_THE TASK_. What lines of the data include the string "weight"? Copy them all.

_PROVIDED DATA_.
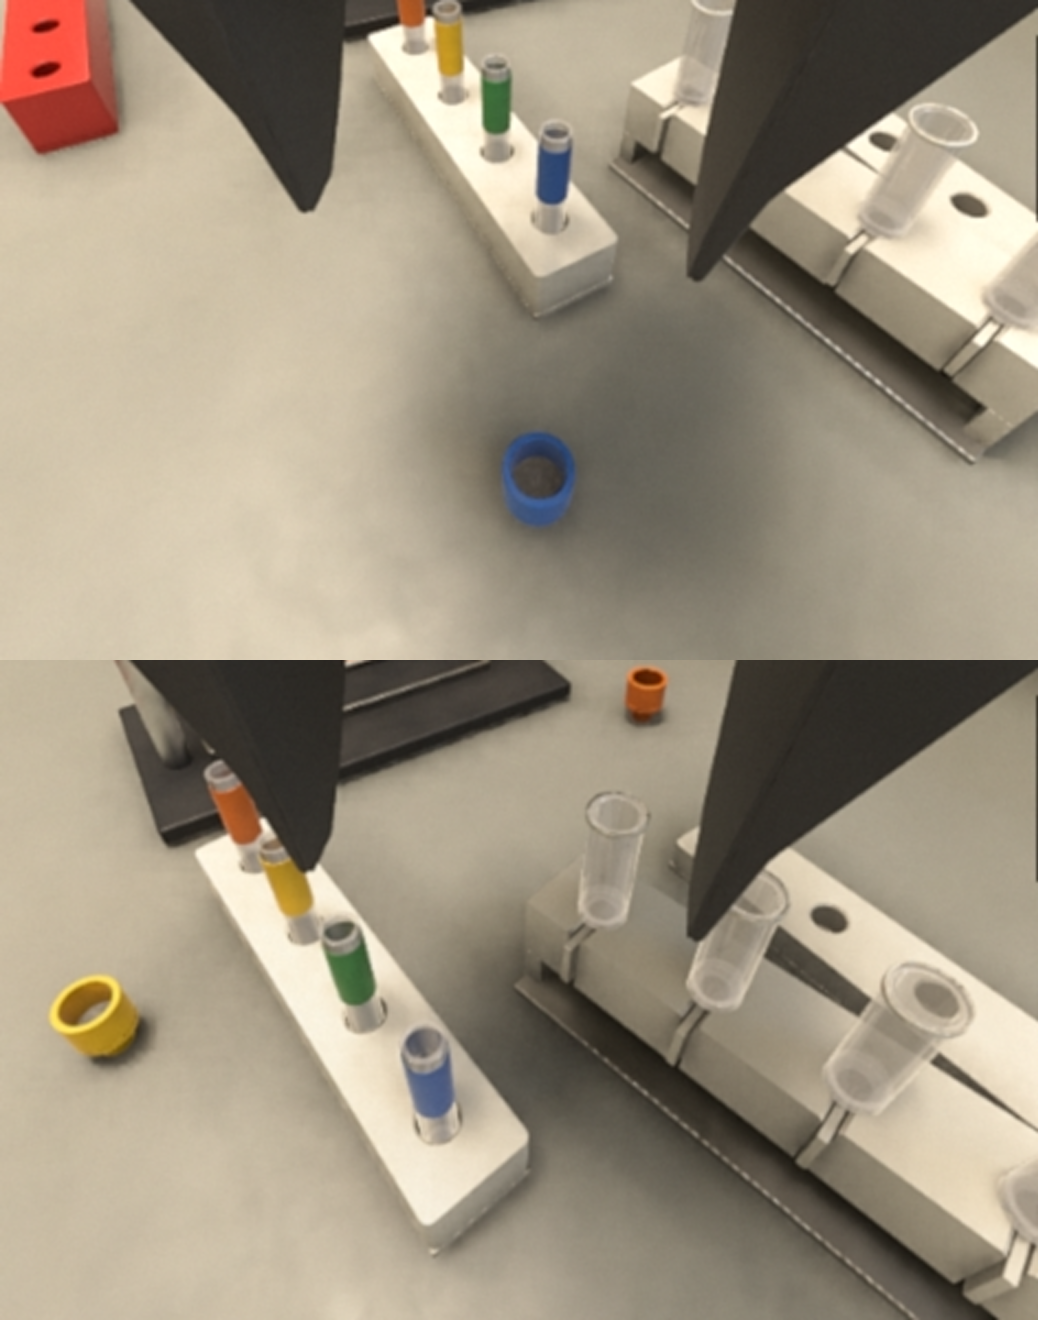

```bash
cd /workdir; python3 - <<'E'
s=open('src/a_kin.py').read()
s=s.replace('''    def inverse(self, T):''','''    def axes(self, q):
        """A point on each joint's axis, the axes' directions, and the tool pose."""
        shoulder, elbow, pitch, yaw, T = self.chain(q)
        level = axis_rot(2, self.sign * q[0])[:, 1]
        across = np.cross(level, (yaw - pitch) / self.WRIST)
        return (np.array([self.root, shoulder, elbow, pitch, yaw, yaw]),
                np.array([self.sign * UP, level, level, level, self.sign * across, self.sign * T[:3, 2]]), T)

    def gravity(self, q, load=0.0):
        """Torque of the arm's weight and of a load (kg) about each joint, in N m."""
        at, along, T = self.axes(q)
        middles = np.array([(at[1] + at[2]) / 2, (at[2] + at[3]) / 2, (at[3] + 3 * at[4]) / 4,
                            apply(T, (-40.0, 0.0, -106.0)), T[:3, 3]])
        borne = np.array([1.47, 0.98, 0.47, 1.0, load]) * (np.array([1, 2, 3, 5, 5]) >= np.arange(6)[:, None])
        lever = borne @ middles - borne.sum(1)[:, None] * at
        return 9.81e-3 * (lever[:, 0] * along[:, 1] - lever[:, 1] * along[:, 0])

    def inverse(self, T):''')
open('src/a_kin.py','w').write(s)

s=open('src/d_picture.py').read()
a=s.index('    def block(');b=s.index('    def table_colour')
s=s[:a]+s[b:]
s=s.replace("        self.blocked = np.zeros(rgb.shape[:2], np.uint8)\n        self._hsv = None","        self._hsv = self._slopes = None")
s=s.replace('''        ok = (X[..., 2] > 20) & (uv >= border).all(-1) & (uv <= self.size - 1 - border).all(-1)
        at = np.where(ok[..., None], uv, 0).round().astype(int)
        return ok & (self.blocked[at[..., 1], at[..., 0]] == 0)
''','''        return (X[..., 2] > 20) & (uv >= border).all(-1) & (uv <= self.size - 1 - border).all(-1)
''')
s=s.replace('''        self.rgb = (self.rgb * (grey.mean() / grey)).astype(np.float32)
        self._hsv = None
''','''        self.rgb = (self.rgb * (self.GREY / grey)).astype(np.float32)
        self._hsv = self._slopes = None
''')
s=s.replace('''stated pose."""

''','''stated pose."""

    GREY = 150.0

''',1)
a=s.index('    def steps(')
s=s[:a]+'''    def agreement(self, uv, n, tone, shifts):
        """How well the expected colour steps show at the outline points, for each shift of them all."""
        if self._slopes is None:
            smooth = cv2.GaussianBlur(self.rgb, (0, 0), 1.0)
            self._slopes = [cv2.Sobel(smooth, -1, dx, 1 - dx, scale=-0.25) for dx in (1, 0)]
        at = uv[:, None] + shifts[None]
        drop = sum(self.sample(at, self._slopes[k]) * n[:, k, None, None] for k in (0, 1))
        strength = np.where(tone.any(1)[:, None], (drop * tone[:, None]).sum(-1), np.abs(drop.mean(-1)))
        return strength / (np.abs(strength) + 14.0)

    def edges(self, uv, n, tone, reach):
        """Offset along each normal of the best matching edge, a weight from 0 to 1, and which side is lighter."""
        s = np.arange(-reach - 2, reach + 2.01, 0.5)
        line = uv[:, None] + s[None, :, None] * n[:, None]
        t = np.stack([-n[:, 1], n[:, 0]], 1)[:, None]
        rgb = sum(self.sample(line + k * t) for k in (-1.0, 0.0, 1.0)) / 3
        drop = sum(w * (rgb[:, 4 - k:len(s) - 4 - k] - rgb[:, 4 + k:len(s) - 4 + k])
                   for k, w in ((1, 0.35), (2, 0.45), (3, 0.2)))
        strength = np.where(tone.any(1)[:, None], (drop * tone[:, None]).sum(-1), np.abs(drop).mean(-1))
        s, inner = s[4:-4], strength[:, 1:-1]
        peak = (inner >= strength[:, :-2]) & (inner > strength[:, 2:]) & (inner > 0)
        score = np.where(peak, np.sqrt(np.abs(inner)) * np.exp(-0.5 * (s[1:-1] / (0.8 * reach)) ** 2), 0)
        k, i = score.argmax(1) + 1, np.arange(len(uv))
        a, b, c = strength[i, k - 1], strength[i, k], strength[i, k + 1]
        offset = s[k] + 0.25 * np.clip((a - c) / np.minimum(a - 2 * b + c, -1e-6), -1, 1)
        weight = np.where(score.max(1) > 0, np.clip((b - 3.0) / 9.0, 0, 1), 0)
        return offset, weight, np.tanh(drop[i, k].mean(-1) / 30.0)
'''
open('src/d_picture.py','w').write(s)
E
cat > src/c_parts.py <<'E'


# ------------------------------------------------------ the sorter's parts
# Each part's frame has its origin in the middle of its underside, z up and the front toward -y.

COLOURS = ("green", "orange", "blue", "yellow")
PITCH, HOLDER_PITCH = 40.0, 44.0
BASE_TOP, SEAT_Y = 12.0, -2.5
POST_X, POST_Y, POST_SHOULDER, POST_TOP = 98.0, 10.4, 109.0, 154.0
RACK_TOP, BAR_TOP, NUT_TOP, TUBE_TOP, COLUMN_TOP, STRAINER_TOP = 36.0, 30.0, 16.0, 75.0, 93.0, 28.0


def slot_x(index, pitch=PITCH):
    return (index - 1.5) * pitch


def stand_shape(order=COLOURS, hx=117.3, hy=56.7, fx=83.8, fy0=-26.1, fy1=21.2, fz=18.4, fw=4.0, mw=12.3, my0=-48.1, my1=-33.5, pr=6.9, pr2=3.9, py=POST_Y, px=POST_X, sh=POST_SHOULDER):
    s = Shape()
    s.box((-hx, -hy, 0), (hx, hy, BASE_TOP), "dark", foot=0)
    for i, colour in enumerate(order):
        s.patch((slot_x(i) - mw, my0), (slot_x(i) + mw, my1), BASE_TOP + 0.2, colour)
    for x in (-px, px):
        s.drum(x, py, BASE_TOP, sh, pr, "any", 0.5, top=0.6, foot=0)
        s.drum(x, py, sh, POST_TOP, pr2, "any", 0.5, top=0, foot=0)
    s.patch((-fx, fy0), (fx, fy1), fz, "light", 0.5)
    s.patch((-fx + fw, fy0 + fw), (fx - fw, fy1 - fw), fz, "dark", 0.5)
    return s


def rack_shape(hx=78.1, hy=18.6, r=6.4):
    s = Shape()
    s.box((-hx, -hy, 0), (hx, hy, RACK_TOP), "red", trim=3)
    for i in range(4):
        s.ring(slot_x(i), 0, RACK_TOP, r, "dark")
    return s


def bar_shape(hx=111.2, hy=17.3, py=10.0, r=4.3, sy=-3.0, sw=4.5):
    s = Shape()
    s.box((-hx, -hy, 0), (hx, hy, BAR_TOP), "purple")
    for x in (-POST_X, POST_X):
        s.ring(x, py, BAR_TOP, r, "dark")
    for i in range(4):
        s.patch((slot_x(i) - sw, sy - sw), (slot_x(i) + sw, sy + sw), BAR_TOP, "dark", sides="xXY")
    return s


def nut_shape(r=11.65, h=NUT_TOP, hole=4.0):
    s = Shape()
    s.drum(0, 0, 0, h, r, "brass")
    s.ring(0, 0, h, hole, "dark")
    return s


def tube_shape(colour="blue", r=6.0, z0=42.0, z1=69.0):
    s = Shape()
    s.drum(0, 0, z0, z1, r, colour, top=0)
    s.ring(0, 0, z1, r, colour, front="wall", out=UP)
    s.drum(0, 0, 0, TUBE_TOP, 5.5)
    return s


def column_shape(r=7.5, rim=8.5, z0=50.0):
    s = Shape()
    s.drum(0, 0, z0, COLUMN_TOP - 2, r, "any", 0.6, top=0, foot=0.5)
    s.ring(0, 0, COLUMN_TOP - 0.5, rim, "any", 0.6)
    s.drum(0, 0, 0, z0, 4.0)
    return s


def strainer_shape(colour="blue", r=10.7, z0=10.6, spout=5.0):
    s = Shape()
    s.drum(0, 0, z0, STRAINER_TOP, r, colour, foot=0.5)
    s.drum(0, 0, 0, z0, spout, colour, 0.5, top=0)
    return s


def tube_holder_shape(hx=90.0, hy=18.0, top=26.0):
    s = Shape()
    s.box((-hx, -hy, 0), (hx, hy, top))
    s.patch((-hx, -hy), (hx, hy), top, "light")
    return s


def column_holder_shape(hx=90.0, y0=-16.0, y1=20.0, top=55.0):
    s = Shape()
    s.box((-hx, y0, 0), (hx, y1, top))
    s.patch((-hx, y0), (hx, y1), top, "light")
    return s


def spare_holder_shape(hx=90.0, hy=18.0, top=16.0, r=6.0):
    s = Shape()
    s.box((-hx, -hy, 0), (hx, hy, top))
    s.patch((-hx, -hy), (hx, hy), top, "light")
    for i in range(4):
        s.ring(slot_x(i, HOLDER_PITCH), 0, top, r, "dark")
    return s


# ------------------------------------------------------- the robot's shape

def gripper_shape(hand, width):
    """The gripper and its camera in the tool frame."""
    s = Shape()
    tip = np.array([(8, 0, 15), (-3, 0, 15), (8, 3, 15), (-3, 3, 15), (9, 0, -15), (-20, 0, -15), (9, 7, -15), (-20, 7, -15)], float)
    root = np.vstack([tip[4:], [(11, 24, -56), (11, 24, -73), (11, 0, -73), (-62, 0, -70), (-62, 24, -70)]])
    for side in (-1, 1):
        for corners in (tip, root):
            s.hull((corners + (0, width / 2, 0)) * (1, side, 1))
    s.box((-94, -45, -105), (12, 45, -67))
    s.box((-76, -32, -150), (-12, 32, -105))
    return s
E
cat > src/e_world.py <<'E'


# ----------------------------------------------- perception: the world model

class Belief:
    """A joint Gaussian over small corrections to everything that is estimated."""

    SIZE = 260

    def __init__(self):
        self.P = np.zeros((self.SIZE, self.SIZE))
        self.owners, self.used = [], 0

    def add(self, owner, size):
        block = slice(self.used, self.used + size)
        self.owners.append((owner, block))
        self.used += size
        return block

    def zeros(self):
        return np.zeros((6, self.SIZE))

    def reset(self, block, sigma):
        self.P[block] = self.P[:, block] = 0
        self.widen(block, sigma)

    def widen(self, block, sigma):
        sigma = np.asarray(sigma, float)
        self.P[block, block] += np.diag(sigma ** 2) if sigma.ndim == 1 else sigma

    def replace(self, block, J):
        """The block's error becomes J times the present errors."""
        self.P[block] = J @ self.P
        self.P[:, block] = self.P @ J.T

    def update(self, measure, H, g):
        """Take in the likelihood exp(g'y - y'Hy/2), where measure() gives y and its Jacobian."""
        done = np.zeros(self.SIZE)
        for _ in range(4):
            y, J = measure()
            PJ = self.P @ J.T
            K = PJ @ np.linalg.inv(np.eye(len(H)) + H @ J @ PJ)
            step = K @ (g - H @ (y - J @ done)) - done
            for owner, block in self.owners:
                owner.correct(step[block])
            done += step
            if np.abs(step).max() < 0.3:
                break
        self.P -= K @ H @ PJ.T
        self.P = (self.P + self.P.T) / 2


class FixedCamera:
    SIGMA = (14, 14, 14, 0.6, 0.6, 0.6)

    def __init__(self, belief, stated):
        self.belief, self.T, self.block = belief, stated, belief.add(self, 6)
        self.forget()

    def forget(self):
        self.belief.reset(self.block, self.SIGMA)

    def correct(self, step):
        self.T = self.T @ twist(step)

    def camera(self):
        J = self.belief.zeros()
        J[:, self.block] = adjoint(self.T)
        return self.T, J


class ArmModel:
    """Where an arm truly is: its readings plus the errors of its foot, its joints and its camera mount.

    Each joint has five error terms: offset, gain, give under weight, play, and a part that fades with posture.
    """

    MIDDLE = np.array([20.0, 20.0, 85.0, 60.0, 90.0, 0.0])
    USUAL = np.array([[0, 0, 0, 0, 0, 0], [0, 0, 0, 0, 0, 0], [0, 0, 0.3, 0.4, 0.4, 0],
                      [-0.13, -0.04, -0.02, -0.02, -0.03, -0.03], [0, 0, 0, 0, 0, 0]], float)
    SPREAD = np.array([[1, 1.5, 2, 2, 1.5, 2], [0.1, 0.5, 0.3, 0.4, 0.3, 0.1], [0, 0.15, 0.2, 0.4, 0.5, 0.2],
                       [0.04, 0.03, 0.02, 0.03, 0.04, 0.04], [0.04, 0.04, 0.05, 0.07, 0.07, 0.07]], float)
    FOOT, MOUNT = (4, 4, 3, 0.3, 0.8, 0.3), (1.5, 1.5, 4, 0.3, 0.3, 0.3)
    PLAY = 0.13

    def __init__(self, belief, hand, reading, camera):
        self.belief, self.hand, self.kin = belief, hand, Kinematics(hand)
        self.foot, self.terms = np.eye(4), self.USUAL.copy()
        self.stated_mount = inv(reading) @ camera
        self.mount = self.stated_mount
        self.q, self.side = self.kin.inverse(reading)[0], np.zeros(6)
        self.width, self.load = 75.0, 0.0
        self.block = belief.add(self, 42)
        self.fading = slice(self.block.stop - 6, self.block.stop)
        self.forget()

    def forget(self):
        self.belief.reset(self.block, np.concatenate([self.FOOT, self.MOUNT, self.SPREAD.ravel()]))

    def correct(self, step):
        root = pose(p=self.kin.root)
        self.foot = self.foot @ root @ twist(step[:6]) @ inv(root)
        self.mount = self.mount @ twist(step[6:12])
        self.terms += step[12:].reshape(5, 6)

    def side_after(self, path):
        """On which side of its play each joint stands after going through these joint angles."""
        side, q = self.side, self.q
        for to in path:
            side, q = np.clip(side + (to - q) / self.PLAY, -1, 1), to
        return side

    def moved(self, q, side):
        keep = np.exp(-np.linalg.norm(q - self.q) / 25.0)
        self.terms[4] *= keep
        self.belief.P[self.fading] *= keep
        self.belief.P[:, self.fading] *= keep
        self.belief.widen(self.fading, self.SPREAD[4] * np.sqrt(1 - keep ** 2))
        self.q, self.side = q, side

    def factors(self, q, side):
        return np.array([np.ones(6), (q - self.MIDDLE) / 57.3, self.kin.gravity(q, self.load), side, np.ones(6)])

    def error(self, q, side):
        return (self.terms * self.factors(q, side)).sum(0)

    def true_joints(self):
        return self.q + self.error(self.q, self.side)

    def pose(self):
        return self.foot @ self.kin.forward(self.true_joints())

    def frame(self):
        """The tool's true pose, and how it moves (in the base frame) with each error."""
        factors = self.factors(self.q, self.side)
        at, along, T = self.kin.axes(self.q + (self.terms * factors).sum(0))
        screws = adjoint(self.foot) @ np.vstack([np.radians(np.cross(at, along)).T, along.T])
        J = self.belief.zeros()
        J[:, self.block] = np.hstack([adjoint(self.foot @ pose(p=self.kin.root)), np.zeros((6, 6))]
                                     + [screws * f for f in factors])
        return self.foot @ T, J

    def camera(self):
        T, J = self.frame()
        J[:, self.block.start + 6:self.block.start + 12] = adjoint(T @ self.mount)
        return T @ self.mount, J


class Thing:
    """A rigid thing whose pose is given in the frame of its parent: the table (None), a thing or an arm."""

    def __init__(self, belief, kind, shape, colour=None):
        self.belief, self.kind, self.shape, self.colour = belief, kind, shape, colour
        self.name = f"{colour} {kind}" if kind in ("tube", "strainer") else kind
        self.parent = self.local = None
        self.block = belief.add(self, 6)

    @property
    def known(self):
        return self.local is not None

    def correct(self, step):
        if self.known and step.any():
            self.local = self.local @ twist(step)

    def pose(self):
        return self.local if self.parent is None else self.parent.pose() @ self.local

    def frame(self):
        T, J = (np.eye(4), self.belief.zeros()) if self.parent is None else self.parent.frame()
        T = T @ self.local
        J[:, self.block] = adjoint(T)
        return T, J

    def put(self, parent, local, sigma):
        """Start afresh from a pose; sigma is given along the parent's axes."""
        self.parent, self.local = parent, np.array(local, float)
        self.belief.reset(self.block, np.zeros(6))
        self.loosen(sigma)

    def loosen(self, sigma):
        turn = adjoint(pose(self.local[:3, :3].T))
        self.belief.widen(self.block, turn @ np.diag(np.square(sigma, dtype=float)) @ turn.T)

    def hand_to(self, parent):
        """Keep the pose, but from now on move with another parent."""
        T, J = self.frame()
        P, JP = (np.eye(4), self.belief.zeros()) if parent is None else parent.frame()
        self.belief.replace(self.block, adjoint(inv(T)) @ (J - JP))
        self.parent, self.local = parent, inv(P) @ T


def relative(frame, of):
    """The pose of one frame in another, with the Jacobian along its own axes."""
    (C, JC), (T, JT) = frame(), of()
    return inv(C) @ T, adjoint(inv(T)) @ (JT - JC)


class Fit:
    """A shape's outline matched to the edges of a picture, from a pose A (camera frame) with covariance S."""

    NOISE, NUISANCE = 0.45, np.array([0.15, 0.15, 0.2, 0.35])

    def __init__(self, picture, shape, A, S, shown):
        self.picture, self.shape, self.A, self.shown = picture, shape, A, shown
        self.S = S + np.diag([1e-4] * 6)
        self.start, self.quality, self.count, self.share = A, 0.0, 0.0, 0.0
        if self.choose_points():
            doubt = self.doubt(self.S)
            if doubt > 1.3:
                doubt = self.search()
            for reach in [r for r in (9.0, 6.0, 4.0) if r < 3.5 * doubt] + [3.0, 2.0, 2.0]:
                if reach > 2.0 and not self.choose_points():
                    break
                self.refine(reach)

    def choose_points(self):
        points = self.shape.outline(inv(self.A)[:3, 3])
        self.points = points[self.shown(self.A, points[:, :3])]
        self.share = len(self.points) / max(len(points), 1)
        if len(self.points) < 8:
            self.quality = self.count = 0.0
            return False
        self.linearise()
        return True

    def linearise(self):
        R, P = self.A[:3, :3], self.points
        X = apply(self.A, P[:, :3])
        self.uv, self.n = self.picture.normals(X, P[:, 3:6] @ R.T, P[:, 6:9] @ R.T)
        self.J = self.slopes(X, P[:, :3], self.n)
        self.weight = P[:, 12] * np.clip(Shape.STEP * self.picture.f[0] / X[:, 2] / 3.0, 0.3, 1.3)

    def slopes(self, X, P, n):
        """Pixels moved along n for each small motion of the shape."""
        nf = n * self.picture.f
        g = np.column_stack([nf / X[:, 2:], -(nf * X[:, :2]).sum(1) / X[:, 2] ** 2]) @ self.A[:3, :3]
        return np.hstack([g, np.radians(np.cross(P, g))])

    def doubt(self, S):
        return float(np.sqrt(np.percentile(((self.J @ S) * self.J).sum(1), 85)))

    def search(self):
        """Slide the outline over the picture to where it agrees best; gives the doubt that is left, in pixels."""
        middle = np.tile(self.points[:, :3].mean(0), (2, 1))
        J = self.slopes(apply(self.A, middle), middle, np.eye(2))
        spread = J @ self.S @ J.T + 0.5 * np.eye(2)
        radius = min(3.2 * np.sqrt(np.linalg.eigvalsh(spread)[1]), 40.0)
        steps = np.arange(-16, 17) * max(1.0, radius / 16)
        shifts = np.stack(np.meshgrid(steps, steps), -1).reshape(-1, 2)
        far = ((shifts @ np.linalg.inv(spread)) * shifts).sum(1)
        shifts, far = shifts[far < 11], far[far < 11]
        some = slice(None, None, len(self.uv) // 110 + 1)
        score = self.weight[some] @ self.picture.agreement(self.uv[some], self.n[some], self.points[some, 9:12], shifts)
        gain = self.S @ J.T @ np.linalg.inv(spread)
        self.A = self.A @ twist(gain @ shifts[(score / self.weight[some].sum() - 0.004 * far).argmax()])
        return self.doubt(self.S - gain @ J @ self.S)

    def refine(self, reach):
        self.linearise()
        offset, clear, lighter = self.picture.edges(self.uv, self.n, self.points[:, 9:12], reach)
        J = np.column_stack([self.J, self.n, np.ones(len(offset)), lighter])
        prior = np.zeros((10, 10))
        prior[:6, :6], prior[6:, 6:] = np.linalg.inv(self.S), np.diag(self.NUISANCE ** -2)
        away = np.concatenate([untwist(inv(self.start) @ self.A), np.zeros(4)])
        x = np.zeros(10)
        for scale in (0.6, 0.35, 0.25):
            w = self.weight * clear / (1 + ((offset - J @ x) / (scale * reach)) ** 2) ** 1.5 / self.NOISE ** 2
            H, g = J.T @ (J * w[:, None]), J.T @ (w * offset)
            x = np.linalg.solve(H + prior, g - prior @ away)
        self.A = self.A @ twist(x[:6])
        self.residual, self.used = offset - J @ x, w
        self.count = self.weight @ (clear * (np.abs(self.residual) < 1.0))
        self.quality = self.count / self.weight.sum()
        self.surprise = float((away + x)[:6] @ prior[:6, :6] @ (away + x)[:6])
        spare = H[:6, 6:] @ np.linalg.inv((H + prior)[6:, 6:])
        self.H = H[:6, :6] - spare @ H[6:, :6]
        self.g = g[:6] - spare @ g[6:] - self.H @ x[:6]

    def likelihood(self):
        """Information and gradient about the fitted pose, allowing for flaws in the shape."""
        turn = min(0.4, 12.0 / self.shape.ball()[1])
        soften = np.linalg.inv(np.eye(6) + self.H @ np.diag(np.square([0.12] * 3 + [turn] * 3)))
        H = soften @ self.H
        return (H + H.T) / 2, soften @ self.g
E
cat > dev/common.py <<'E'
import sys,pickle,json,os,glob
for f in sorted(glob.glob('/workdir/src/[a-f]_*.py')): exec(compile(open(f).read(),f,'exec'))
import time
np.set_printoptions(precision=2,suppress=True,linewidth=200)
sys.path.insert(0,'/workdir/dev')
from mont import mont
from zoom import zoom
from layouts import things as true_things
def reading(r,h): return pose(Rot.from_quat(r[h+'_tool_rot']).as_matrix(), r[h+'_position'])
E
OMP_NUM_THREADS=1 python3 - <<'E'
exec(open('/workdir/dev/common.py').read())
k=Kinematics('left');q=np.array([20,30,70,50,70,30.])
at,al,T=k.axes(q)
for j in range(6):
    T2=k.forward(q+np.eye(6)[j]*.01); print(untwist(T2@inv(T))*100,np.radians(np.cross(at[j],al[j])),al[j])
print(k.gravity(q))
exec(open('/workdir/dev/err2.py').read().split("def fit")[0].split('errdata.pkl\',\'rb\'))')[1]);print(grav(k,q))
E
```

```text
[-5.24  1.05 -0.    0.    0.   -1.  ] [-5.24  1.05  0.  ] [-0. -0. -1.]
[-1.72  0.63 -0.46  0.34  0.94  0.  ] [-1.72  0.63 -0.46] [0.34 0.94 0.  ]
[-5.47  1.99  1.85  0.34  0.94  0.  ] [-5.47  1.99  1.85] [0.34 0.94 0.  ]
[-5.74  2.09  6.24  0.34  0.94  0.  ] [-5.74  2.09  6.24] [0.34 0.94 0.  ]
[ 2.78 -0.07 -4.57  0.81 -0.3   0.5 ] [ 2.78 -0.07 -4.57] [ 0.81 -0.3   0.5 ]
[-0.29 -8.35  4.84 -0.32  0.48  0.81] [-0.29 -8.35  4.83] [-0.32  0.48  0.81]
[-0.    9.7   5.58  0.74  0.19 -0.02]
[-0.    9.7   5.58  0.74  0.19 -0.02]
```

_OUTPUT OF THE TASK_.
        """Torque of the arm's weight and of a load (kg) about each joint, in N m."""
        """Offset along each normal of the best matching edge, a weight from 0 to 1, and which side is lighter."""
        weight = np.where(score.max(1) > 0, np.clip((b - 3.0) / 9.0, 0, 1), 0)
        return offset, weight, np.tanh(drop[i, k].mean(-1) / 30.0)
    Each joint has five error terms: offset, gain, give under weight, play, and a part that fades with posture.
        self.weight = P[:, 12] * np.clip(Shape.STEP * self.picture.f[0] / X[:, 2] / 3.0, 0.3, 1.3)
        score = self.weight[some] @ self.picture.agreement(self.uv[some], self.n[some], self.points[some, 9:12], shifts)
        self.A = self.A @ twist(gain @ shifts[(score / self.weight[some].sum() - 0.004 * far).argmax()])
            w = self.weight * clear / (1 + ((offset - J @ x) / (scale * reach)) ** 2) ** 1.5 / self.NOISE ** 2
        self.count = self.weight @ (clear * (np.abs(self.residual) < 1.0))
        self.quality = self.count / self.weight.sum()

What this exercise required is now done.